2. Gambling is a zero-sum game. Casinos do not magically create money. The revenues they generate come directly out of the pockets of their patrons. Taxing that revenue is no different than taxing the revenue generated by any other business activity. Why single out casino revenue for special treatment and not movies or sports or any other form of entertainment?

3. Gambling is an optional recreational activity in which many people do not participate. In contrast, education is essential for maintaining our economy, our democracy and most importantly for enhancing our quality of life. All of us have a responsibility in one form or another to see that every child is educated. Our collective future depends on it.

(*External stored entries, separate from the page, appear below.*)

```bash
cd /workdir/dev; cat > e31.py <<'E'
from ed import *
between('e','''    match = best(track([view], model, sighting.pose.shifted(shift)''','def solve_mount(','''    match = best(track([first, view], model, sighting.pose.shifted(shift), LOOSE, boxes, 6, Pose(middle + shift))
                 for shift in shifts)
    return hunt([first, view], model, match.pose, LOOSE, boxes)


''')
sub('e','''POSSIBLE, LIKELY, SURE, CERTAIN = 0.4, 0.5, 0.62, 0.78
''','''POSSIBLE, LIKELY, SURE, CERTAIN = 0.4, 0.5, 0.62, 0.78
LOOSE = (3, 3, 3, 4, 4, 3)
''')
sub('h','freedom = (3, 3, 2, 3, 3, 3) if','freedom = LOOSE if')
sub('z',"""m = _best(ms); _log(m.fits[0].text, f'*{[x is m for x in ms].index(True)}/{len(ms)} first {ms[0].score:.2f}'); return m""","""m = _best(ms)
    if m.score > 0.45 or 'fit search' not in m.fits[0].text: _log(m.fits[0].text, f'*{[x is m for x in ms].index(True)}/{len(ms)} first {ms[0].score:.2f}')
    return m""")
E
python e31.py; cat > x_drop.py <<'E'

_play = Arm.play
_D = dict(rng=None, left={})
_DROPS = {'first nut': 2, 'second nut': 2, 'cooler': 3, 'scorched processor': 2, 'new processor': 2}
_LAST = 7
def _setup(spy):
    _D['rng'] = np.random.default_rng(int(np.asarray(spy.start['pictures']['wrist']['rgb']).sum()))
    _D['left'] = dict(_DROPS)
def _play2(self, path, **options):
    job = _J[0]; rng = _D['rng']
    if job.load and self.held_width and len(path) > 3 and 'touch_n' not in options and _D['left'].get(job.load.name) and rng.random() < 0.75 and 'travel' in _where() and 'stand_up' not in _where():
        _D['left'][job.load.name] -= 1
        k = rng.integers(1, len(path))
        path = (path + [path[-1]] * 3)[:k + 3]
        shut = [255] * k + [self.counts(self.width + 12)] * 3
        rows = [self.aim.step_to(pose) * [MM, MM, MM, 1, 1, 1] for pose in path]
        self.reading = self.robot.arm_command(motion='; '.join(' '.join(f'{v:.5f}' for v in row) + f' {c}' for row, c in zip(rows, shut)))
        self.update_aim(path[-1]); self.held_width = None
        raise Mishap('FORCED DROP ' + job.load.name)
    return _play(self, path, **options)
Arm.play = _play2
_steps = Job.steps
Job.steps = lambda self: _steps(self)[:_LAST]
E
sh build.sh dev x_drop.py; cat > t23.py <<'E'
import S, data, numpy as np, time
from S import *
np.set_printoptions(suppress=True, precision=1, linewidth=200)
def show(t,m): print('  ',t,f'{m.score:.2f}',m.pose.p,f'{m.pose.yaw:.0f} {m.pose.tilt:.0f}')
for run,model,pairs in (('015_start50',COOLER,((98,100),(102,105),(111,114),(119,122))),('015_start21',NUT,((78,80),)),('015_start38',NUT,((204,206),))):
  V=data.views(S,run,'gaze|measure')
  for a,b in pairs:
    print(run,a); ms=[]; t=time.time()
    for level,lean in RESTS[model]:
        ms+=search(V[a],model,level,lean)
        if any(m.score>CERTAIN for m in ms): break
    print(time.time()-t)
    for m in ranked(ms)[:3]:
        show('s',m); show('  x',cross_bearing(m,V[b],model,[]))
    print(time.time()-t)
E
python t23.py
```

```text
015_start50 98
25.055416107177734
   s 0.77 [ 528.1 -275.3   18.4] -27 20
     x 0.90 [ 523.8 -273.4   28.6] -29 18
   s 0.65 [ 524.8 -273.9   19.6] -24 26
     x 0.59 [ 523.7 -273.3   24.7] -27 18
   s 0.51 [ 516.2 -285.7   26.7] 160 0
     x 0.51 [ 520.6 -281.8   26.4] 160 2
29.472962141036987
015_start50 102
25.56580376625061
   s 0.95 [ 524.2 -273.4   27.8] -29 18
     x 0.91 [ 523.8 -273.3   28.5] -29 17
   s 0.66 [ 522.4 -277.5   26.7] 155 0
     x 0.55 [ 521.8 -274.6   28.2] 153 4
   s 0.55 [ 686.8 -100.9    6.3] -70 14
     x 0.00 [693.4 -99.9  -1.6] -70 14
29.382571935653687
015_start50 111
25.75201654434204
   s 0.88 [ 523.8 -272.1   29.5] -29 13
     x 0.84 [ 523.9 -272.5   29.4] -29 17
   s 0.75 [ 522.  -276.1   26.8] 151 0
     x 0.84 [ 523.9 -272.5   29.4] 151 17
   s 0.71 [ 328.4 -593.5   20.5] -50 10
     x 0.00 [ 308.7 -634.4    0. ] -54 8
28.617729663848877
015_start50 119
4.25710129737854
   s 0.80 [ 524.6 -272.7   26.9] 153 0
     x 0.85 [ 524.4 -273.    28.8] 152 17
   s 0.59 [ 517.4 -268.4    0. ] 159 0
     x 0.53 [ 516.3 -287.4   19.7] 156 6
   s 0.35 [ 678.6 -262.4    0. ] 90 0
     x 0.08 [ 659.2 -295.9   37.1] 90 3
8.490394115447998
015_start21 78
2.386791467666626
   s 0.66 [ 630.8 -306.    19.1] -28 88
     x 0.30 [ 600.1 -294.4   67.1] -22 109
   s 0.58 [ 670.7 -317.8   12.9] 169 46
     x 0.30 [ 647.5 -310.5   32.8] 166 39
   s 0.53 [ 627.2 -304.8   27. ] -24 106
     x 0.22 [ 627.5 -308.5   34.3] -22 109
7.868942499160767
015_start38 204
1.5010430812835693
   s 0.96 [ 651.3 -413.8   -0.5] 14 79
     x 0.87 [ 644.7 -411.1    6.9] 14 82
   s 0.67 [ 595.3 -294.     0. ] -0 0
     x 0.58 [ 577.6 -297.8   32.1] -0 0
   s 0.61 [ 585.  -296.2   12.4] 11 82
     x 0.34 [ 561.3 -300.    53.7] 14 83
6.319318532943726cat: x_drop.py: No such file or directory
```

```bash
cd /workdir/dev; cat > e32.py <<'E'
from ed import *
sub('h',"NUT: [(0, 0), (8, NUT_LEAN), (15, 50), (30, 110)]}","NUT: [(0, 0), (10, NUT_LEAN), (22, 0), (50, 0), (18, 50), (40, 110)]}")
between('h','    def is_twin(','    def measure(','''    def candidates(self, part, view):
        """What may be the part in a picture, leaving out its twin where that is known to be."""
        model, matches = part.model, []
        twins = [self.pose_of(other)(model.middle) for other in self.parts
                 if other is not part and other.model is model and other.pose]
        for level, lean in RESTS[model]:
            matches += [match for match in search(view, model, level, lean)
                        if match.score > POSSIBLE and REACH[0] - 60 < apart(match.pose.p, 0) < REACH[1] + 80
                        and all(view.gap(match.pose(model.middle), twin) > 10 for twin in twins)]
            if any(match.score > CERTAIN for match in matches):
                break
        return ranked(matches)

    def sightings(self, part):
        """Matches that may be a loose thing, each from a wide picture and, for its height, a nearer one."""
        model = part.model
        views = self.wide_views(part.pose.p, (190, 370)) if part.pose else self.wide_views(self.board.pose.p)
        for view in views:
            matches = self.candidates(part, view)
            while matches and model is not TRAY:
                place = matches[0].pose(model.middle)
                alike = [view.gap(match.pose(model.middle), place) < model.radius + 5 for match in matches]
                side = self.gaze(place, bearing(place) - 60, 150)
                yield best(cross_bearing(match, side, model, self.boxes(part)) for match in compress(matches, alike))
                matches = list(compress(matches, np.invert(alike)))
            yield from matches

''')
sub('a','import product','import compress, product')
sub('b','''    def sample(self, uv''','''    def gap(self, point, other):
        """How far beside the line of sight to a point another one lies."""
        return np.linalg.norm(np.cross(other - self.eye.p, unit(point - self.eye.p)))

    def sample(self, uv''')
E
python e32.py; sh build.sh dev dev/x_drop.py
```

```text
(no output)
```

What message does it send to our children when we tell them that the quality of their education depends on how much money their family, friends and neighbors lose in the local casinos? The real embarrassment is the hypocrisy and moral bankruptcy of our political leadership. These same politicians expect accountability from school administrators and teachers. But they fail to uphold and model the same educational values that they demand be taught to our children. Education is founded on commitments to intellectual honesty and to searching for truth — the exact opposite of the willful ignorance so prominently displayed by many adults both in and out of government. Whether the issue is school funding, gun violence or climate-change denial, no amount of education can save us from willful ignorance. The embracement of willful ignorance is a moral issue that the adults in charge must take a stand against rather than continually enable.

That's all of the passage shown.